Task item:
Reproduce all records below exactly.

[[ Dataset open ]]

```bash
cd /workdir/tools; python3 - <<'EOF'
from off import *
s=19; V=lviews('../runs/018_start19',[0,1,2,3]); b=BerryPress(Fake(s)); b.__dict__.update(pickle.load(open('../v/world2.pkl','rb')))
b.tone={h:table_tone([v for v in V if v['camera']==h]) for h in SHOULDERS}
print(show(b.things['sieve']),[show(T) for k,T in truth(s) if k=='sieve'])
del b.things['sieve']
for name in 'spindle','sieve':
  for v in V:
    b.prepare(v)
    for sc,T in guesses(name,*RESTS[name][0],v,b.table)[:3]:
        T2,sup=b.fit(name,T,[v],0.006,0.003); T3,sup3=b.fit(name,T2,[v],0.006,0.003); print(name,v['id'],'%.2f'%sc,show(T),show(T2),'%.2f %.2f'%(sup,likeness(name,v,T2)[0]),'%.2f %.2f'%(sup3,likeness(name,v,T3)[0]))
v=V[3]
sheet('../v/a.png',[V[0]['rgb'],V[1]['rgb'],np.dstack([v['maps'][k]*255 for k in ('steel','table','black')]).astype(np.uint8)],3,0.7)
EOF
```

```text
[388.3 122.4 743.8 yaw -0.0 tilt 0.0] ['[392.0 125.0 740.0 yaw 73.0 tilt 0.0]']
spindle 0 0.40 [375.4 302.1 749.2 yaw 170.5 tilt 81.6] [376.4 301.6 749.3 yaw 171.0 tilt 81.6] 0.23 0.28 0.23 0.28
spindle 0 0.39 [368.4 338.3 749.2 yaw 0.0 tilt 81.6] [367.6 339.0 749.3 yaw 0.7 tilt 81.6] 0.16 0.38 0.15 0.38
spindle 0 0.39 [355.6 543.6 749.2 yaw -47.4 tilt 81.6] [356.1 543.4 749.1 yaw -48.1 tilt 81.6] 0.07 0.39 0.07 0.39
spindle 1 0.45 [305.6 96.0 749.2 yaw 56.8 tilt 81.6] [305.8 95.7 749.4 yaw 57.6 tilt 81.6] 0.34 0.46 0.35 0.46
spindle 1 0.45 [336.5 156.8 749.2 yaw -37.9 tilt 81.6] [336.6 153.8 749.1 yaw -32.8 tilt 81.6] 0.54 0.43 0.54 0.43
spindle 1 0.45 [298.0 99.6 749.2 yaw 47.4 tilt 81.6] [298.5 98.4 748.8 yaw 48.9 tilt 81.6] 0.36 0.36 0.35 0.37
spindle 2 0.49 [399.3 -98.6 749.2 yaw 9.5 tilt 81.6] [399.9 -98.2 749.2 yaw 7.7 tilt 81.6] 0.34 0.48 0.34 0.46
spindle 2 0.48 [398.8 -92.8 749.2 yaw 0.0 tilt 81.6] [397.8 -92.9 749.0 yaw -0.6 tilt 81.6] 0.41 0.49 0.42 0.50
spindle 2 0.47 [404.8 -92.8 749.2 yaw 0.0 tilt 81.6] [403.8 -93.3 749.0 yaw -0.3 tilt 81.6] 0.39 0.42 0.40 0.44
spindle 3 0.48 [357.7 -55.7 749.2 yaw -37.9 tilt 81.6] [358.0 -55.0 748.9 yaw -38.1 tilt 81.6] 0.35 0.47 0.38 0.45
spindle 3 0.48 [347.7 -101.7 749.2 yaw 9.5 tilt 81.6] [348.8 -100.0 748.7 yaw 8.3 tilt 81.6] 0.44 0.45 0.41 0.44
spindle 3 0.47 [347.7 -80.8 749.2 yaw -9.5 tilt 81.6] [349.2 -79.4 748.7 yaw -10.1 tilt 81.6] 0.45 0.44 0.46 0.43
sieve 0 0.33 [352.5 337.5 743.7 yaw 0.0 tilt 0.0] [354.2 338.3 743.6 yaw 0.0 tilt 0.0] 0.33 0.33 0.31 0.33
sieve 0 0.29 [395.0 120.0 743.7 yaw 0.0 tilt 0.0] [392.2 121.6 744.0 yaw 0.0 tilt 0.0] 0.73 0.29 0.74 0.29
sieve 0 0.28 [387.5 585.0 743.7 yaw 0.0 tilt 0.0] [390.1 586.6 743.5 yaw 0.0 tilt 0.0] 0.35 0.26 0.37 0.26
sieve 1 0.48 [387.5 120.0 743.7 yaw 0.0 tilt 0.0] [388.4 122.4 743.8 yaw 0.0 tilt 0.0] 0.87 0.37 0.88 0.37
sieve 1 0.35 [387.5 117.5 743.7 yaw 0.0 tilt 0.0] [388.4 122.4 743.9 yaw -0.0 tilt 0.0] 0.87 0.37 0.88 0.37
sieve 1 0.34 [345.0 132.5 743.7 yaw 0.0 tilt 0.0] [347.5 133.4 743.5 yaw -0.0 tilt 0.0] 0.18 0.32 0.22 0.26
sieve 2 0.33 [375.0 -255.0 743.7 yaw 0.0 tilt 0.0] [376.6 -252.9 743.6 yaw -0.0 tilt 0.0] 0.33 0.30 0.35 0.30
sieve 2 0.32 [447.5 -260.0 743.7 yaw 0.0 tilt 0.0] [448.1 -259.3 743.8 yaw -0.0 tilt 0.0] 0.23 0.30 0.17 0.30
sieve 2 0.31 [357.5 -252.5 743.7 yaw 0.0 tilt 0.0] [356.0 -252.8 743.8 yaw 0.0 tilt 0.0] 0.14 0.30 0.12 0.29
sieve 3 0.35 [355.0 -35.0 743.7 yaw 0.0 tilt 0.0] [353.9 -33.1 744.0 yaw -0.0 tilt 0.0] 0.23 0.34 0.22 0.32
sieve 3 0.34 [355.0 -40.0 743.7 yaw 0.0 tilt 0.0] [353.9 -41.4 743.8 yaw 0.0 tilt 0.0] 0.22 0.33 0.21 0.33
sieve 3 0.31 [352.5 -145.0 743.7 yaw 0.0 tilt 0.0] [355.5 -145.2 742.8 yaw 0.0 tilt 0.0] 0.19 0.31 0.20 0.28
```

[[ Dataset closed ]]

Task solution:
```bash
cd /workdir/tools; python3 - <<'EOF'
from off import *
s=19; V=lviews('../runs/018_start19',[0,1,2,3]); b=BerryPress(Fake(s)); b.__dict__.update(pickle.load(open('../v/world2.pkl','rb')))
b.tone={h:table_tone([v for v in V if v['camera']==h]) for h in SHOULDERS}
print(show(b.things['sieve']),[show(T) for k,T in truth(s) if k=='sieve'])
del b.things['sieve']
for name in 'spindle','sieve':
  for v in V:
    b.prepare(v)
    for sc,T in guesses(name,*RESTS[name][0],v,b.table)[:3]:
        T2,sup=b.fit(name,T,[v],0.006,0.003); T3,sup3=b.fit(name,T2,[v],0.006,0.003); print(name,v['id'],'%.2f'%sc,show(T),show(T2),'%.2f %.2f'%(sup,likeness(name,v,T2)[0]),'%.2f %.2f'%(sup3,likeness(name,v,T3)[0]))
v=V[3]
sheet('../v/a.png',[V[0]['rgb'],V[1]['rgb'],np.dstack([v['maps'][k]*255 for k in ('steel','table','black')]).astype(np.uint8)],3,0.7)
EOF
```

```text
[388.3 122.4 743.8 yaw -0.0 tilt 0.0] ['[392.0 125.0 740.0 yaw 73.0 tilt 0.0]']
spindle 0 0.40 [375.4 302.1 749.2 yaw 170.5 tilt 81.6] [376.4 301.6 749.3 yaw 171.0 tilt 81.6] 0.23 0.28 0.23 0.28
spindle 0 0.39 [368.4 338.3 749.2 yaw 0.0 tilt 81.6] [367.6 339.0 749.3 yaw 0.7 tilt 81.6] 0.16 0.38 0.15 0.38
spindle 0 0.39 [355.6 543.6 749.2 yaw -47.4 tilt 81.6] [356.1 543.4 749.1 yaw -48.1 tilt 81.6] 0.07 0.39 0.07 0.39
spindle 1 0.45 [305.6 96.0 749.2 yaw 56.8 tilt 81.6] [305.8 95.7 749.4 yaw 57.6 tilt 81.6] 0.34 0.46 0.35 0.46
spindle 1 0.45 [336.5 156.8 749.2 yaw -37.9 tilt 81.6] [336.6 153.8 749.1 yaw -32.8 tilt 81.6] 0.54 0.43 0.54 0.43
spindle 1 0.45 [298.0 99.6 749.2 yaw 47.4 tilt 81.6] [298.5 98.4 748.8 yaw 48.9 tilt 81.6] 0.36 0.36 0.35 0.37
spindle 2 0.49 [399.3 -98.6 749.2 yaw 9.5 tilt 81.6] [399.9 -98.2 749.2 yaw 7.7 tilt 81.6] 0.34 0.48 0.34 0.46
spindle 2 0.48 [398.8 -92.8 749.2 yaw 0.0 tilt 81.6] [397.8 -92.9 749.0 yaw -0.6 tilt 81.6] 0.41 0.49 0.42 0.50
spindle 2 0.47 [404.8 -92.8 749.2 yaw 0.0 tilt 81.6] [403.8 -93.3 749.0 yaw -0.3 tilt 81.6] 0.39 0.42 0.40 0.44
spindle 3 0.48 [357.7 -55.7 749.2 yaw -37.9 tilt 81.6] [358.0 -55.0 748.9 yaw -38.1 tilt 81.6] 0.35 0.47 0.38 0.45
spindle 3 0.48 [347.7 -101.7 749.2 yaw 9.5 tilt 81.6] [348.8 -100.0 748.7 yaw 8.3 tilt 81.6] 0.44 0.45 0.41 0.44
spindle 3 0.47 [347.7 -80.8 749.2 yaw -9.5 tilt 81.6] [349.2 -79.4 748.7 yaw -10.1 tilt 81.6] 0.45 0.44 0.46 0.43
sieve 0 0.33 [352.5 337.5 743.7 yaw 0.0 tilt 0.0] [354.2 338.3 743.6 yaw 0.0 tilt 0.0] 0.33 0.33 0.31 0.33
sieve 0 0.29 [395.0 120.0 743.7 yaw 0.0 tilt 0.0] [392.2 121.6 744.0 yaw 0.0 tilt 0.0] 0.73 0.29 0.74 0.29
sieve 0 0.28 [387.5 585.0 743.7 yaw 0.0 tilt 0.0] [390.1 586.6 743.5 yaw 0.0 tilt 0.0] 0.35 0.26 0.37 0.26
sieve 1 0.48 [387.5 120.0 743.7 yaw 0.0 tilt 0.0] [388.4 122.4 743.8 yaw 0.0 tilt 0.0] 0.87 0.37 0.88 0.37
sieve 1 0.35 [387.5 117.5 743.7 yaw 0.0 tilt 0.0] [388.4 122.4 743.9 yaw -0.0 tilt 0.0] 0.87 0.37 0.88 0.37
sieve 1 0.34 [345.0 132.5 743.7 yaw 0.0 tilt 0.0] [347.5 133.4 743.5 yaw -0.0 tilt 0.0] 0.18 0.32 0.22 0.26
sieve 2 0.33 [375.0 -255.0 743.7 yaw 0.0 tilt 0.0] [376.6 -252.9 743.6 yaw -0.0 tilt 0.0] 0.33 0.30 0.35 0.30
sieve 2 0.32 [447.5 -260.0 743.7 yaw 0.0 tilt 0.0] [448.1 -259.3 743.8 yaw -0.0 tilt 0.0] 0.23 0.30 0.17 0.30
sieve 2 0.31 [357.5 -252.5 743.7 yaw 0.0 tilt 0.0] [356.0 -252.8 743.8 yaw 0.0 tilt 0.0] 0.14 0.30 0.12 0.29
sieve 3 0.35 [355.0 -35.0 743.7 yaw 0.0 tilt 0.0] [353.9 -33.1 744.0 yaw -0.0 tilt 0.0] 0.23 0.34 0.22 0.32
sieve 3 0.34 [355.0 -40.0 743.7 yaw 0.0 tilt 0.0] [353.9 -41.4 743.8 yaw 0.0 tilt 0.0] 0.22 0.33 0.21 0.33
sieve 3 0.31 [352.5 -145.0 743.7 yaw 0.0 tilt 0.0] [355.5 -145.2 742.8 yaw 0.0 tilt 0.0] 0.19 0.31 0.20 0.28
```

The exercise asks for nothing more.